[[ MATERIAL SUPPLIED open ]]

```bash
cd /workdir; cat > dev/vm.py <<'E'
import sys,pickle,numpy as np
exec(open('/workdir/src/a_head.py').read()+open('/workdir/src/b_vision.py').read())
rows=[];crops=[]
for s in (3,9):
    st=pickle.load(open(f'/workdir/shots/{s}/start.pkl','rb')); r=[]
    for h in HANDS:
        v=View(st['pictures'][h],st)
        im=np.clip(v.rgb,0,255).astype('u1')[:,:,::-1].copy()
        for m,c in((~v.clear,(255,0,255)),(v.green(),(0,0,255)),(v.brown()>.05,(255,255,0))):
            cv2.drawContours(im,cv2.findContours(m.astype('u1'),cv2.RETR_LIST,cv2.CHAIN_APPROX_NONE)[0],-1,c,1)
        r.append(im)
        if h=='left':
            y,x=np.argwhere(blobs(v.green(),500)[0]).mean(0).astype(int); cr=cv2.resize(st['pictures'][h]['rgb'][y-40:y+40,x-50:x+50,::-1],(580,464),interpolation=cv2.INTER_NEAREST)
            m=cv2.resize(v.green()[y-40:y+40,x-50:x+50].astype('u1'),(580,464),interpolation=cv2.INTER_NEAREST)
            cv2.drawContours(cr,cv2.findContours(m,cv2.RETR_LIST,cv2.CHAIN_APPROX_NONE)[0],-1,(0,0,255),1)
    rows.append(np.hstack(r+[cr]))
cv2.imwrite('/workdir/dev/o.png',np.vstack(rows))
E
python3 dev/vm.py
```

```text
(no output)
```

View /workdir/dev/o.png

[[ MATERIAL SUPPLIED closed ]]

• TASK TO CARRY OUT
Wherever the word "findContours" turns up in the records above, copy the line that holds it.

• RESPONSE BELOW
            cv2.drawContours(im,cv2.findContours(m.astype('u1'),cv2.RETR_LIST,cv2.CHAIN_APPROX_NONE)[0],-1,c,1)
            cv2.drawContours(cr,cv2.findContours(m,cv2.RETR_LIST,cv2.CHAIN_APPROX_NONE)[0],-1,(0,0,255),1)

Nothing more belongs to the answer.